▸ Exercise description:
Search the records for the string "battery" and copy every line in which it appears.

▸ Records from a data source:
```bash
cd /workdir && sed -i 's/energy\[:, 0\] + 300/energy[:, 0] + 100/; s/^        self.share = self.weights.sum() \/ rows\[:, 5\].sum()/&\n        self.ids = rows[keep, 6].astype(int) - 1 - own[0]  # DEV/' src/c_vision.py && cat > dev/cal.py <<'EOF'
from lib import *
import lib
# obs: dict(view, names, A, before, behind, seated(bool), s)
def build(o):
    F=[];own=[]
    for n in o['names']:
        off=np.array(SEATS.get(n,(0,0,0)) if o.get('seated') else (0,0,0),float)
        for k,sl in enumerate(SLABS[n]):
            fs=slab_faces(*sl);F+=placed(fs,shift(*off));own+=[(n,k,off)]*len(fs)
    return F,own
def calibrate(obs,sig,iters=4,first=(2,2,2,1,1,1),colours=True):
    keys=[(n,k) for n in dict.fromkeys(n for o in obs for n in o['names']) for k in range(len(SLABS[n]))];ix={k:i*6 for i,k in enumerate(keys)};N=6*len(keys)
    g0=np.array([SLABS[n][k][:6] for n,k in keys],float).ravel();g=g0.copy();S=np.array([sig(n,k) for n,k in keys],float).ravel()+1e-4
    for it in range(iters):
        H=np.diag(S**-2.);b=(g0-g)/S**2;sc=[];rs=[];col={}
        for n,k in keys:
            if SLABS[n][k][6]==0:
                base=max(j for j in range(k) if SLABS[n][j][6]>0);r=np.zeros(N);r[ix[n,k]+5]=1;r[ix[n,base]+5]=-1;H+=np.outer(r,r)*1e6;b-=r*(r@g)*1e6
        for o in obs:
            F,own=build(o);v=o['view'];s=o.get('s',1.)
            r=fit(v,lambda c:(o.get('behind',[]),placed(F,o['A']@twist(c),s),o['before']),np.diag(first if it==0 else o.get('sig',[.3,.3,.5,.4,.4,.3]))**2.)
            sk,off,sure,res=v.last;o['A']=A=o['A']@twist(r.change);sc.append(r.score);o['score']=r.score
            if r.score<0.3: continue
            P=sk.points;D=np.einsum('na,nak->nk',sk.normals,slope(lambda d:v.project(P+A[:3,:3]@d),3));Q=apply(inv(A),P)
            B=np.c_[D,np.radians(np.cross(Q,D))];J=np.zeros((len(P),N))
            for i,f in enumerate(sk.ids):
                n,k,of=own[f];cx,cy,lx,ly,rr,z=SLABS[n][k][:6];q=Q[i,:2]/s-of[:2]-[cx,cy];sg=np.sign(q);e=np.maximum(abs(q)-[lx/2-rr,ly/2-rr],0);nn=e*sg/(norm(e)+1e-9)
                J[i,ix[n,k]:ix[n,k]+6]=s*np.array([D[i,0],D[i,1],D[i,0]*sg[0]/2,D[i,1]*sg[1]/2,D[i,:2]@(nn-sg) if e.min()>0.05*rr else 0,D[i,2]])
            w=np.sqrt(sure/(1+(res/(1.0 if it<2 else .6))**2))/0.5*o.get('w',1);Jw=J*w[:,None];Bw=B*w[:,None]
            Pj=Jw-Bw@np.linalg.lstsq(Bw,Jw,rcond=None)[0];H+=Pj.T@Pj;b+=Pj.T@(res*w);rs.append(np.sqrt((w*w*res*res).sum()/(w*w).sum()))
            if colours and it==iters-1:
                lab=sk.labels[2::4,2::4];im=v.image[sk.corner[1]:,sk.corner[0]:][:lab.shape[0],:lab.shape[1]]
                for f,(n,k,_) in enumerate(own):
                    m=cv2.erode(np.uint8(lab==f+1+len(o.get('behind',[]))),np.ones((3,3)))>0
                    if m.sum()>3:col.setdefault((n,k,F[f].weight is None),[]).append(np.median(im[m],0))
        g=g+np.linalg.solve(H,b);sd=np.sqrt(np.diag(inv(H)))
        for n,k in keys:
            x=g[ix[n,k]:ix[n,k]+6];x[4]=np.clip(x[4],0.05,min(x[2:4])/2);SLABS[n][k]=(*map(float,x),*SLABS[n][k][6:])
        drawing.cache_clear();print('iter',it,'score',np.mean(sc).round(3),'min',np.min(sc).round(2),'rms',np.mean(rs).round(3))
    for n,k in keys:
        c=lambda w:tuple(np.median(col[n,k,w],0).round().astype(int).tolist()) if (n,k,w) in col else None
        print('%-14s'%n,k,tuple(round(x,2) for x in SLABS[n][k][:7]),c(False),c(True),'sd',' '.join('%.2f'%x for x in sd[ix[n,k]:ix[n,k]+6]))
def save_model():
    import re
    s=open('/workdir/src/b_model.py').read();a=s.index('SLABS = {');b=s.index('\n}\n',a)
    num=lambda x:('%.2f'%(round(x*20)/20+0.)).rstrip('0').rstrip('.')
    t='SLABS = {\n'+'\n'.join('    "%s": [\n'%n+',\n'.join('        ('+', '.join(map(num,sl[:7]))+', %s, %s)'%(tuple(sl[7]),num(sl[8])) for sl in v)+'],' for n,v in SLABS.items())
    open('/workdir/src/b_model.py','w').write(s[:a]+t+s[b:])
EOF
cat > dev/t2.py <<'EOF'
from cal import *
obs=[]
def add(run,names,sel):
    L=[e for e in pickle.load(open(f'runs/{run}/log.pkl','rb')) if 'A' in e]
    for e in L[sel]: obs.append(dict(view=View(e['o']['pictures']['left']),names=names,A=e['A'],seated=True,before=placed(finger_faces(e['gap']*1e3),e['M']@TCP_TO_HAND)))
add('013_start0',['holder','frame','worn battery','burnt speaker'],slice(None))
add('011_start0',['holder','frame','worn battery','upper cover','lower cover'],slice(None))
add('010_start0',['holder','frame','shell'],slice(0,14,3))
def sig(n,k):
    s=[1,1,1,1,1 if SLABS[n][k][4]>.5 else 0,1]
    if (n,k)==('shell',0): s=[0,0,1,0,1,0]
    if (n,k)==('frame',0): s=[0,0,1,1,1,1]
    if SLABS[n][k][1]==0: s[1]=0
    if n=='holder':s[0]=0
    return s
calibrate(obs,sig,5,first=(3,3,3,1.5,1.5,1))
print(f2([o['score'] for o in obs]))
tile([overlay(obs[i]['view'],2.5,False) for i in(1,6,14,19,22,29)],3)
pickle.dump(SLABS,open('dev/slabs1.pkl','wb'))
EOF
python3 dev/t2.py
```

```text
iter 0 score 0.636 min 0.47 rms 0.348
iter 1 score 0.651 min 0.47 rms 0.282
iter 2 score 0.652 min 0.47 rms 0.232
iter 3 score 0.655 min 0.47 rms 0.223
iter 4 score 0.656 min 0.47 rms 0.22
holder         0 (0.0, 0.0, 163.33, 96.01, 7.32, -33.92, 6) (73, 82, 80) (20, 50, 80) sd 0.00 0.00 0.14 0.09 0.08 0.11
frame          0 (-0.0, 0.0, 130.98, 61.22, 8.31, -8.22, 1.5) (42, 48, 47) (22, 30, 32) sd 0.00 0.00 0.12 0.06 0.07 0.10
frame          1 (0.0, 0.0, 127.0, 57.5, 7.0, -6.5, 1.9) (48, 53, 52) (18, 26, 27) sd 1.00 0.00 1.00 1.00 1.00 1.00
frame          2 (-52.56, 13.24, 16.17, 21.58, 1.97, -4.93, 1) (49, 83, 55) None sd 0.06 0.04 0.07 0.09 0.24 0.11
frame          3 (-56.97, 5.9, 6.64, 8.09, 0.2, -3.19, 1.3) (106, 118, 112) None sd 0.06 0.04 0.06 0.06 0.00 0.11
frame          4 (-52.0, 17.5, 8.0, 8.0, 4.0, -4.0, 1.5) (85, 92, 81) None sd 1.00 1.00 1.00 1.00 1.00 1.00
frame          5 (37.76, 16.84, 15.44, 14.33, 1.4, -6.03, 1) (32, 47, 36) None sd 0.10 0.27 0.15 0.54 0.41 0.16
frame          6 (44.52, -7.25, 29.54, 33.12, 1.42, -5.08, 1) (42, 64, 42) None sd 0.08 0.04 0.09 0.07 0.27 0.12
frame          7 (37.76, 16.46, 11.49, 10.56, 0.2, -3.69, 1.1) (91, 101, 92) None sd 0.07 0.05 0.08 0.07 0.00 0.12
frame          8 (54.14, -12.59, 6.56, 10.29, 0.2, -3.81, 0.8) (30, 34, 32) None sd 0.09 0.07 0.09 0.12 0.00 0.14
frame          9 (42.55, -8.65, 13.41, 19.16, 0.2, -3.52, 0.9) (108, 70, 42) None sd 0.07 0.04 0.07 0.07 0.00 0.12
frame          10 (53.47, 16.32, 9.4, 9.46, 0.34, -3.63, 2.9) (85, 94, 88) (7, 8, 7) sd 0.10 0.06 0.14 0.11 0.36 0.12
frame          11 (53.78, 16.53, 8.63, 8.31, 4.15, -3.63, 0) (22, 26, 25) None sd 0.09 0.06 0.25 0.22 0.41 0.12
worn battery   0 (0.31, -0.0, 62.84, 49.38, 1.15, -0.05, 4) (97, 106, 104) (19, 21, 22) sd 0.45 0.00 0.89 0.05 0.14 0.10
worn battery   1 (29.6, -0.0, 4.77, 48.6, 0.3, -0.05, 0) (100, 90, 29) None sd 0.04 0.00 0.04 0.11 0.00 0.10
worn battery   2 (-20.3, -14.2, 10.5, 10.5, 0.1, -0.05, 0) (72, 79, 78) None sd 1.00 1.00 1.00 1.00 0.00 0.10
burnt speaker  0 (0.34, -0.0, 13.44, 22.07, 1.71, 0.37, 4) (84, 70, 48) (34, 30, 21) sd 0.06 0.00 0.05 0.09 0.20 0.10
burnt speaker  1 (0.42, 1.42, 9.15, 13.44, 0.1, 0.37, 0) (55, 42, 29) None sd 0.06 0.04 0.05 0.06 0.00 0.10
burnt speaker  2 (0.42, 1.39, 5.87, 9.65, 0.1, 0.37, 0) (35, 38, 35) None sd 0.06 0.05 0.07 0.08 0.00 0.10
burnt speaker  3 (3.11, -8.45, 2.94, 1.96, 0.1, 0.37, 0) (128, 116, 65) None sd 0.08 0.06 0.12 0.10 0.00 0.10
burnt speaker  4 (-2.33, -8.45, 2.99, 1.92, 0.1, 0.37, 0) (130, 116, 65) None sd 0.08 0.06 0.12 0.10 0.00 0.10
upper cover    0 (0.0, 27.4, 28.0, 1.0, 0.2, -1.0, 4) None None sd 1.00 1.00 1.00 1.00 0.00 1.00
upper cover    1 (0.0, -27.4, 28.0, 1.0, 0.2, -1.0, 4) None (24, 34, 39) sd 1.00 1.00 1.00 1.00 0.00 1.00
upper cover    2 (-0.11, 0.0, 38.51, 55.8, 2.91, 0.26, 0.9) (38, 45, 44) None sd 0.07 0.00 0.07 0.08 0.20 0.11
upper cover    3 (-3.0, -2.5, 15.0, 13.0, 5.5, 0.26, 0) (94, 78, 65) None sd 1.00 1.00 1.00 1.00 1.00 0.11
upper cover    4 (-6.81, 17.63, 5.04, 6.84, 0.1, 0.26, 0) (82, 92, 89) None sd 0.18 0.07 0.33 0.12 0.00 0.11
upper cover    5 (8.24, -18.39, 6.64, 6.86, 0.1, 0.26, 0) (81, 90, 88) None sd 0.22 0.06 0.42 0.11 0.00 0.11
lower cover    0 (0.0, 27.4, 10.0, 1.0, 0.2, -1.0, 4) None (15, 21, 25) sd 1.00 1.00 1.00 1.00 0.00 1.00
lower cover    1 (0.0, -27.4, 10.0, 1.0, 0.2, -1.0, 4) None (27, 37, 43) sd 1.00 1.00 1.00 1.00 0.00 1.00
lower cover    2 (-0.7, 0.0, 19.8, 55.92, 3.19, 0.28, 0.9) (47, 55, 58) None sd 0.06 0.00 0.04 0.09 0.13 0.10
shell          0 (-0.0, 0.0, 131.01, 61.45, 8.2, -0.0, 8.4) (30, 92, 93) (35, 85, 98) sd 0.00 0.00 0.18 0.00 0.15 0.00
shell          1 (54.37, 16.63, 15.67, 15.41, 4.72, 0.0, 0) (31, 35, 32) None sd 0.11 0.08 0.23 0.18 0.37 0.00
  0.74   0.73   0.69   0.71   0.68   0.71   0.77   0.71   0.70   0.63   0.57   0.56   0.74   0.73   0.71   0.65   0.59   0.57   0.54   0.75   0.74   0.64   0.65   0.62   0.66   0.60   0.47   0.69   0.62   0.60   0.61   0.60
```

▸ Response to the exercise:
add('013_start0',['holder','frame','worn battery','burnt speaker'],slice(None))
add('011_start0',['holder','frame','worn battery','upper cover','lower cover'],slice(None))
worn battery   0 (0.31, -0.0, 62.84, 49.38, 1.15, -0.05, 4) (97, 106, 104) (19, 21, 22) sd 0.45 0.00 0.89 0.05 0.14 0.10
worn battery   1 (29.6, -0.0, 4.77, 48.6, 0.3, -0.05, 0) (100, 90, 29) None sd 0.04 0.00 0.04 0.11 0.00 0.10
worn battery   2 (-20.3, -14.2, 10.5, 10.5, 0.1, -0.05, 0) (72, 79, 78) None sd 1.00 1.00 1.00 1.00 0.00 0.10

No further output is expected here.